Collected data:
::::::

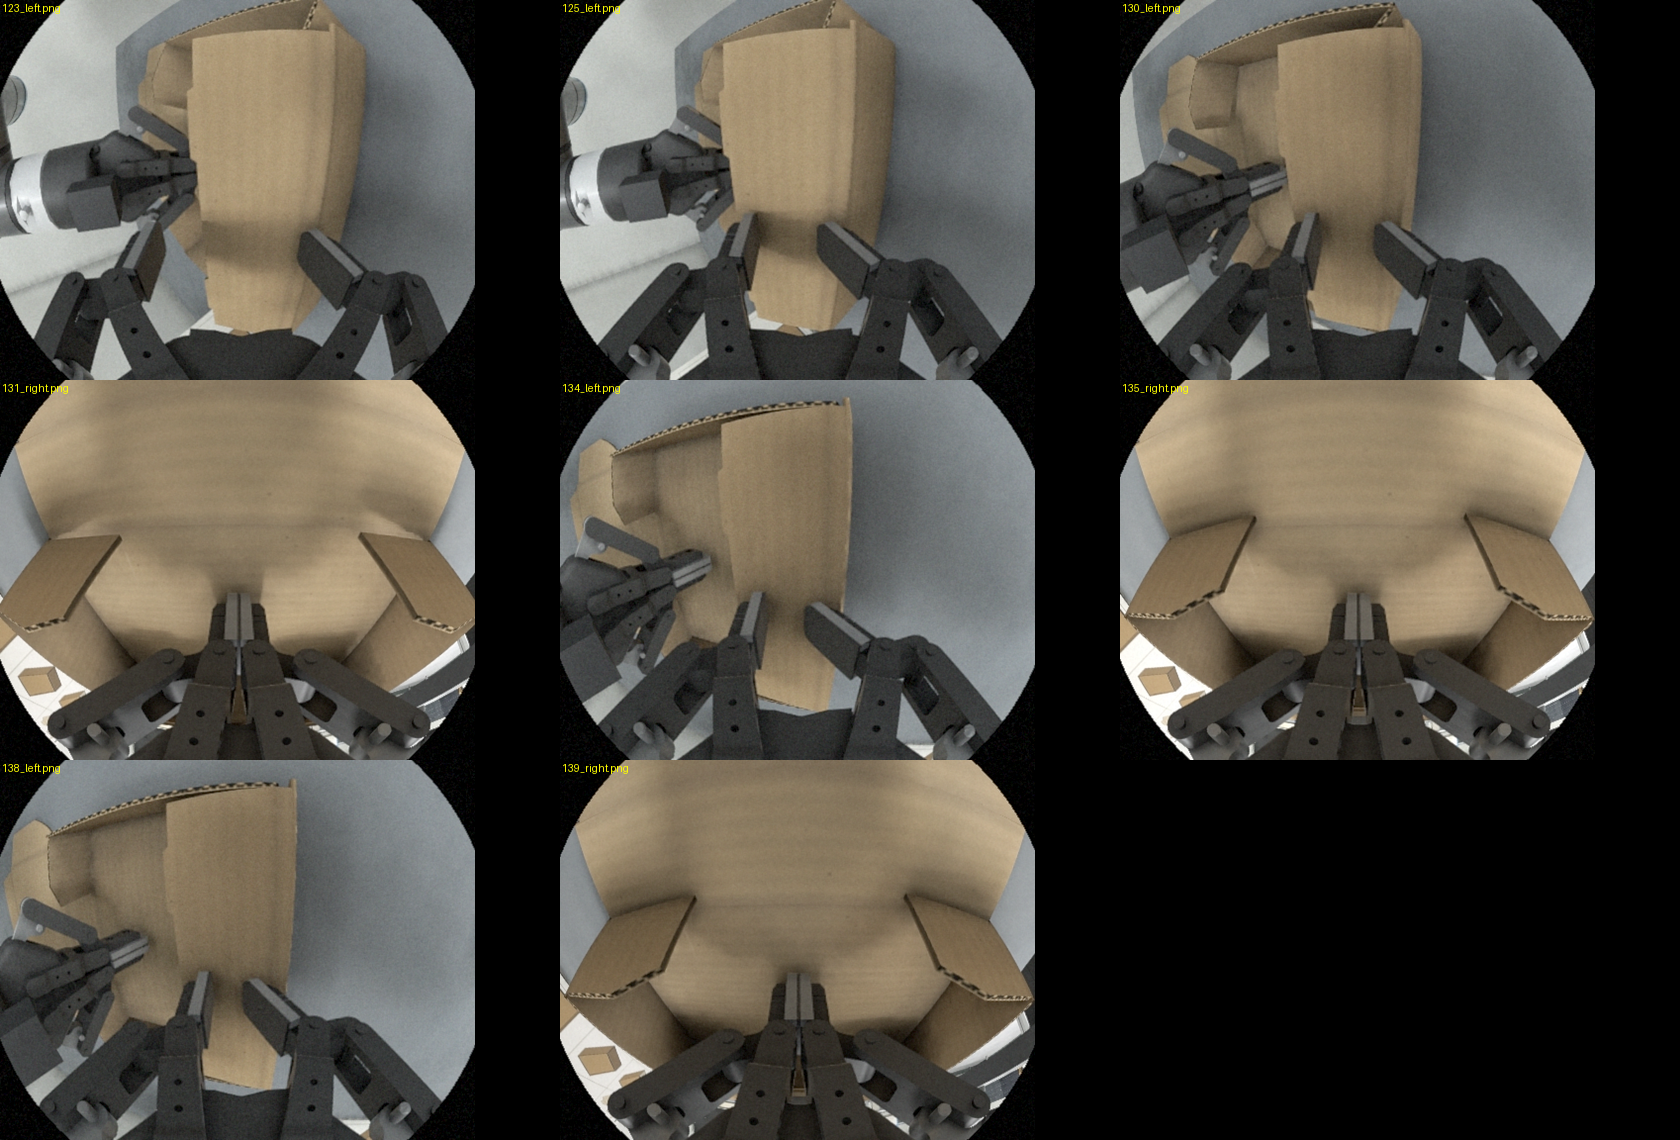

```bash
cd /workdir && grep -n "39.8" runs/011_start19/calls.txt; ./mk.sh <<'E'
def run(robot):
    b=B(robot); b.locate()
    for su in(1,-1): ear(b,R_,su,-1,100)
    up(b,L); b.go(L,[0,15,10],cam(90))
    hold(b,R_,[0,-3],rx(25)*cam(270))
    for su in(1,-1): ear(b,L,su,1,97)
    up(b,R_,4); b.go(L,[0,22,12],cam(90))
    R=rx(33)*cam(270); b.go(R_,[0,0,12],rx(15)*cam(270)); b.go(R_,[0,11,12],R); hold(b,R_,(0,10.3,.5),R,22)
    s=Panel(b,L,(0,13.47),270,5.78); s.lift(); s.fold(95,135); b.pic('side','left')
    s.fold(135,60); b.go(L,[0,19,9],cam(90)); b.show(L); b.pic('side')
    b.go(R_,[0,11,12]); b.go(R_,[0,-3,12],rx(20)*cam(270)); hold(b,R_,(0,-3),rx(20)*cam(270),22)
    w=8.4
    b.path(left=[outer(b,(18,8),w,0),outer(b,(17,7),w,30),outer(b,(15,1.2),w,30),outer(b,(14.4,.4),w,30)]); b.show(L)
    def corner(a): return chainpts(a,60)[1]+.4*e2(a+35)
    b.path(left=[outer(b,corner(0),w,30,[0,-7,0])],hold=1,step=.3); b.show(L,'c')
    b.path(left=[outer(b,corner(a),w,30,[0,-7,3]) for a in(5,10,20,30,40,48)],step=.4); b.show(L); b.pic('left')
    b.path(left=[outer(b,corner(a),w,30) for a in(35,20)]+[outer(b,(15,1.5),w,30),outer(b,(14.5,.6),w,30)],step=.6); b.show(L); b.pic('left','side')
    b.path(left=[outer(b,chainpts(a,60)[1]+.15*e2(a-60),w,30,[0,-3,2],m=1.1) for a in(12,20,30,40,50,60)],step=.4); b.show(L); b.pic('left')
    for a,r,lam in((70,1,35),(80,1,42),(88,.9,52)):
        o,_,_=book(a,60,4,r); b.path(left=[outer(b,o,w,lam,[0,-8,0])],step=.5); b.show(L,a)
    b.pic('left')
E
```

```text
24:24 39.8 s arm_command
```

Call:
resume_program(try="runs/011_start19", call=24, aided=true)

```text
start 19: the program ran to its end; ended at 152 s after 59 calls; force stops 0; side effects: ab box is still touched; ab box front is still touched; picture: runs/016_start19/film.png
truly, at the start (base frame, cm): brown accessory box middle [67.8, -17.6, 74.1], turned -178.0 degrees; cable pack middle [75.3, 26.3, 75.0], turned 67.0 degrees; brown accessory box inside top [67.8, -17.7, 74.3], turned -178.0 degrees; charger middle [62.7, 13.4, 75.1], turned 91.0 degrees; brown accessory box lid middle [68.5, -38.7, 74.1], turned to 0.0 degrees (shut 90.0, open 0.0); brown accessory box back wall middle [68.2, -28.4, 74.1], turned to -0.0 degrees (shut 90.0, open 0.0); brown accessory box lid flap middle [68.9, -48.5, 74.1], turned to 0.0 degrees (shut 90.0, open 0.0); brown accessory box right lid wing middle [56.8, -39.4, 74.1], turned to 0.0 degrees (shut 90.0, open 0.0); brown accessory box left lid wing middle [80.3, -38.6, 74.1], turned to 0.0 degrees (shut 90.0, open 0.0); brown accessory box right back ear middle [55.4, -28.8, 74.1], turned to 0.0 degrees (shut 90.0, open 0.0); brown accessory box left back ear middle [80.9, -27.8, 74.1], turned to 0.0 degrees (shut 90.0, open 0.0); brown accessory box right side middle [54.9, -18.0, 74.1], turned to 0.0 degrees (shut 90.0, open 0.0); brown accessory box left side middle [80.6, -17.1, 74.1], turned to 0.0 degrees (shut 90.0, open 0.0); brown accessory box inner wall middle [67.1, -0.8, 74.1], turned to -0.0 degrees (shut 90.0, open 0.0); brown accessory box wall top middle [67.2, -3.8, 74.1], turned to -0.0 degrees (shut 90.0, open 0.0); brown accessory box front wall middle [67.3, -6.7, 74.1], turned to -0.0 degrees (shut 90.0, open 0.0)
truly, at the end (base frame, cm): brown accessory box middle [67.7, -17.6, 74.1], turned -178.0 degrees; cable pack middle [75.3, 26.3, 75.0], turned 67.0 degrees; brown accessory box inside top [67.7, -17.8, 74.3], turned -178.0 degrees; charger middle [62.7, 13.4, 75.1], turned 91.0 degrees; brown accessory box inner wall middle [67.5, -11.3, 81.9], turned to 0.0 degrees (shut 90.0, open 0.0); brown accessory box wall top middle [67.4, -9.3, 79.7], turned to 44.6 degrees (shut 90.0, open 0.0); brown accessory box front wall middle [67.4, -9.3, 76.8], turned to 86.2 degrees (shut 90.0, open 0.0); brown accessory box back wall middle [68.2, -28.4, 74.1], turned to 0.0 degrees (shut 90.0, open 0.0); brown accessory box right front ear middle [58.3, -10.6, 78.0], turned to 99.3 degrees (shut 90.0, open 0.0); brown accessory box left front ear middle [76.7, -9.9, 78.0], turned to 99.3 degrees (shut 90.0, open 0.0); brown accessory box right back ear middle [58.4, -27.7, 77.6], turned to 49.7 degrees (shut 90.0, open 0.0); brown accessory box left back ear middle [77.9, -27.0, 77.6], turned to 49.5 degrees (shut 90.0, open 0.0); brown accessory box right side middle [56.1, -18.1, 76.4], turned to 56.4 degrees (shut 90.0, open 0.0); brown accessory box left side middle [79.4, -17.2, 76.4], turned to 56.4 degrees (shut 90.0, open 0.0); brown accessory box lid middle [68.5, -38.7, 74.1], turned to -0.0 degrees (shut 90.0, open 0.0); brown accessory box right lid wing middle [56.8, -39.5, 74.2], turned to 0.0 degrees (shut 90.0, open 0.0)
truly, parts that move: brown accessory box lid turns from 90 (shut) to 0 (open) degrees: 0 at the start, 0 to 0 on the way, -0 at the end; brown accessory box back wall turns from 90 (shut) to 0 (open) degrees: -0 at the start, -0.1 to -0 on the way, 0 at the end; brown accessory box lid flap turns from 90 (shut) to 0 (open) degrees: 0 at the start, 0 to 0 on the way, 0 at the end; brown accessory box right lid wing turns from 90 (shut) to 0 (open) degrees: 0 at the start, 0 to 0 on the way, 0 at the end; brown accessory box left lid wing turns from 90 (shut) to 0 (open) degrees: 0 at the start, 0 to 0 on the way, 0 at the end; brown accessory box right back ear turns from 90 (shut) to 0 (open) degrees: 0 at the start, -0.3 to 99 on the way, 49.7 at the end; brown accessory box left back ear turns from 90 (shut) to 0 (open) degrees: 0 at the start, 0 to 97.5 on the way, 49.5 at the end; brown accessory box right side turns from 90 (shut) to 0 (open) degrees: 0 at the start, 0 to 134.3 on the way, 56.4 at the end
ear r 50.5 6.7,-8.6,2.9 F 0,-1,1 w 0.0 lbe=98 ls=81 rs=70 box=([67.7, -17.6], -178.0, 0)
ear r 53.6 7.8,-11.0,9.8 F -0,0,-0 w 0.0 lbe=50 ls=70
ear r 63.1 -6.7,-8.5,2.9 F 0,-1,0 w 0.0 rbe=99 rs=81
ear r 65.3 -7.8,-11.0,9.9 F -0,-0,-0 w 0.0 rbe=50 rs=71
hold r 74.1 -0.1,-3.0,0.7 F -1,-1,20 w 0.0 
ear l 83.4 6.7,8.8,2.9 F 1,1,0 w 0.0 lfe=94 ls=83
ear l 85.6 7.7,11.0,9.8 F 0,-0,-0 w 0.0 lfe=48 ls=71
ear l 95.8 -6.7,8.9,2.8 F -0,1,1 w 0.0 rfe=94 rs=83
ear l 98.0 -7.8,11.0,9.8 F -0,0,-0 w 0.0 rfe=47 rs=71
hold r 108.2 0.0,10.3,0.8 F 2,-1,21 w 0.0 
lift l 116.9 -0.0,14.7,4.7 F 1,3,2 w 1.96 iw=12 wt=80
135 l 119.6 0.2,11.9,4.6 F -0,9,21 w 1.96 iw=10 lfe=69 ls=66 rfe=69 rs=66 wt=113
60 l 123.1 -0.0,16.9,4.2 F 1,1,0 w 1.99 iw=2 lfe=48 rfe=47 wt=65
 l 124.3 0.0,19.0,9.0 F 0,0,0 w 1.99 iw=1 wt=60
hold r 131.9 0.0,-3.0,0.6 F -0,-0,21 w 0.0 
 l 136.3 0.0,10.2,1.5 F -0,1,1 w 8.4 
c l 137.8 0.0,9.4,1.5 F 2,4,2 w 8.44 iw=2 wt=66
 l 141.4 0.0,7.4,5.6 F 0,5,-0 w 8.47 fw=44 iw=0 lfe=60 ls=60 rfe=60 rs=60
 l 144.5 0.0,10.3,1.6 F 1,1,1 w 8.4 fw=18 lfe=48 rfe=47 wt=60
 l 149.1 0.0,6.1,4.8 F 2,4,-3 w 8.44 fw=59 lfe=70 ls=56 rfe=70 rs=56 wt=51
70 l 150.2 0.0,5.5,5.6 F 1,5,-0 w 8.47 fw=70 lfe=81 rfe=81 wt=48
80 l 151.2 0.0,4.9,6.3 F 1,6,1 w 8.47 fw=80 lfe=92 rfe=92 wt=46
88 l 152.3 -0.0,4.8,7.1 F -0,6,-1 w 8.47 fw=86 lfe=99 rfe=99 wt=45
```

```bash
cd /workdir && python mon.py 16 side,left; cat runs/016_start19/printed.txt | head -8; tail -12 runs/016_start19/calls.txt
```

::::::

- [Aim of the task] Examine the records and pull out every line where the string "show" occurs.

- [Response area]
    s.fold(135,60); b.go(L,[0,19,9],cam(90)); b.show(L); b.pic('side')
    b.path(left=[outer(b,(18,8),w,0),outer(b,(17,7),w,30),outer(b,(15,1.2),w,30),outer(b,(14.4,.4),w,30)]); b.show(L)
    b.path(left=[outer(b,corner(0),w,30,[0,-7,0])],hold=1,step=.3); b.show(L,'c')
    b.path(left=[outer(b,corner(a),w,30,[0,-7,3]) for a in(5,10,20,30,40,48)],step=.4); b.show(L); b.pic('left')
    b.path(left=[outer(b,corner(a),w,30) for a in(35,20)]+[outer(b,(15,1.5),w,30),outer(b,(14.5,.6),w,30)],step=.6); b.show(L); b.pic('left','side')
    b.path(left=[outer(b,chainpts(a,60)[1]+.15*e2(a-60),w,30,[0,-3,2],m=1.1) for a in(12,20,30,40,50,60)],step=.4); b.show(L); b.pic('left')
        o,_,_=book(a,60,4,r); b.path(left=[outer(b,o,w,lam,[0,-8,0])],step=.5); b.show(L,a)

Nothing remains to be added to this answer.